Green sparkly fingernails snatched the bag. A pissed-off woman in a pink camouflage T-shirt with a sequined 12 whimpered in dismay.

“I’m sorry,” Joe said.

“Walk much?” her husband quipped.

“My favorite rouge!” the woman cried. “Now the hinges are cracked.”

Clap. Clap. Clap.

Something within Joe awakened. His eyes darted between the frat guys and the husband and wife.

“For real?” he said.

To a person, they averted their gazes.

Joe got the hell out.


Shaky, he jogged along the promenade, back through the section tunnel, and along the concession stands with their meaty, yeasty, cloying smell-storms. He pushed down the stairs past agitated latecomers. Up on a platform, a shiny Toyota truck frozen in mid-adventure, tilted, about to flip.

He flashed his pass at the guard posted outside the blue curtain. The restricted area. He followed the blue-and-green stripe on the concrete floor. It veered left.

Overhead: FIELD ACCESS THROUGH THESE DOORS.

“Dr. Wallace!” Another guard, Mindy, a secret Colts fan, stepped aside to let Joe through.

In giant blue letters along the white cinder-block hallway: GET THE WIN.

ALWAYS COMPETE.

LET’S DO THIS.

NEVER QUIT.

Joe’s stomach seized from the harsh smack of the words.
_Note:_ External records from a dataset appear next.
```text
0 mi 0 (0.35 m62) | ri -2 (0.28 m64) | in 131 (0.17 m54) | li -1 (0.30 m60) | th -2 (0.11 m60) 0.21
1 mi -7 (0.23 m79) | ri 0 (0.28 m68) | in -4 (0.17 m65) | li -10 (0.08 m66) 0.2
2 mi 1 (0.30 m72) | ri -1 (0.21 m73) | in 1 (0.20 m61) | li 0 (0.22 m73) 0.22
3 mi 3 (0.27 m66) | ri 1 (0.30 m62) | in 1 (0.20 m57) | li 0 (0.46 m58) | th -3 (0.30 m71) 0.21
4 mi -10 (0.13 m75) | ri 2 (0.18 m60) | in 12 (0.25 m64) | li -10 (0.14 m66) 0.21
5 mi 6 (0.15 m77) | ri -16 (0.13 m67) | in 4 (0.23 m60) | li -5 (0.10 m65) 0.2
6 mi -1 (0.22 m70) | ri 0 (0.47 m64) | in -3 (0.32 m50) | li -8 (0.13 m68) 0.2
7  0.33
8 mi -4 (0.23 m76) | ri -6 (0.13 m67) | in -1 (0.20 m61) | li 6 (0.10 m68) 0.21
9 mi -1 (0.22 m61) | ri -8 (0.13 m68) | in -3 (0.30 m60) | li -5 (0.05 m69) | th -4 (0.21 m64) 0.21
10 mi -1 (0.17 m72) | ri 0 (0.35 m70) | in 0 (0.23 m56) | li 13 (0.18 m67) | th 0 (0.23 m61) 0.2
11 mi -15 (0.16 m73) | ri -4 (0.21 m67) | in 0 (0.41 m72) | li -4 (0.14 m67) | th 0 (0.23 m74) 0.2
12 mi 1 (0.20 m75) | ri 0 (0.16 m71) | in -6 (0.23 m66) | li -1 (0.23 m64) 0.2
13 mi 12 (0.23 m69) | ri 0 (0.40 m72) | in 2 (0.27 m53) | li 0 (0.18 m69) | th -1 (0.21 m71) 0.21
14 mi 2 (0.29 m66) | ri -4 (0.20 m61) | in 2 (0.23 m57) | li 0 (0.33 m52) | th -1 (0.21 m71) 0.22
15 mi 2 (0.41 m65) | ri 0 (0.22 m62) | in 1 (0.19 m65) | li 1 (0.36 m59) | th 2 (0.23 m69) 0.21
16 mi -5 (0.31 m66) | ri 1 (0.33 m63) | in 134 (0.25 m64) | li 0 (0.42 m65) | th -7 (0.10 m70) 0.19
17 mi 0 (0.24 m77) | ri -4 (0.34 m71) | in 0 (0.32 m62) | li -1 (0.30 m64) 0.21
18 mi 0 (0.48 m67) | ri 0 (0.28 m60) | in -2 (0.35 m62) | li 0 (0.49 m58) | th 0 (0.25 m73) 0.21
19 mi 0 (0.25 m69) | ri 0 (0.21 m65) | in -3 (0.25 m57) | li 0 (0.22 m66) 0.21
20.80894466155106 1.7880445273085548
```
Another rush of dark thoughts.

The sending money to my parents. The charity trips. The fund-raising. The twenty-six-hour flights to Kenya. The extra time I take with patients. The lifting weights at the WAC. The cute links I send Eleanor. The steam engine built with Timby. The showers before getting into the pool. Notes praising helpful customer-service people. Picking up garbage off the sidewalk. Trips to the e-waste center. Keeping the thermostat at sixty-eight. Not wasting dinner rolls. Letting other cars into traffic. Mnemonics to remember the names of the OR staff. Salt-free potato chips. Games of Clue. Colonoscopies. Giving Eleanor the better parking space. The weekly hardcover purchase at Elliott Bay. Resoling shoes. Tipping hotel maids. Refilling growlers. Punctuating text messages— Boom! The thud of a cannon going off on the field.

Coming toward him down the tunnel: A bird of prey. Eye level. The real, live Seattle sea hawk, perched on its handler’s gloved arm. Joe locked eyes with the bird as he passed. The raptor held Joe’s stare, head gliding around, its penetrating gaze suggesting both wisdom and weariness.

Joe’s shoulders jerked with tension. He stepped out onto the turf.

The Sea Gals jogged up in formation and took their places, eight across, two deep, and began a lurid shimmy to “Dirty Deeds Done Dirt Cheap.” Makeup thick as tree bark, man-made cleavage, flesh-colored tights: a living affront to the natural world.

Joe looked away.

The Cardinals had the ball again; the ’Hawks must have gone three and out. The coaches and players were clustered at the far end of the field.

Joe spotted Gordy at the fifty. Just the sight of the trainer brought Joe a tickle of relief: his people.

Gordy was joking with the team “flexibility specialist,” basically a yoga teacher, a little guy with spindly legs who always wore a bandanna. He said something that had Gordy cracking up.

Joe picked up his pace, eager to join the camaraderie.

But then, in Gordy’s hand: a splint. The splint.

Joe scanned the action. Their defense was getting into position. He found number 27.

His back to Joe. DAGGATT.

Joe’s whole body juddered in disbelief. He stormed toward the trainer.

“What the fuck, Gordy?”

Gordy turned. He knew how bad this was.

The yoga teacher got out of the line of fire.

“Vonte wanted to try a possession without it,” Gordy said, panic cracking his voice. “He was feeling good.”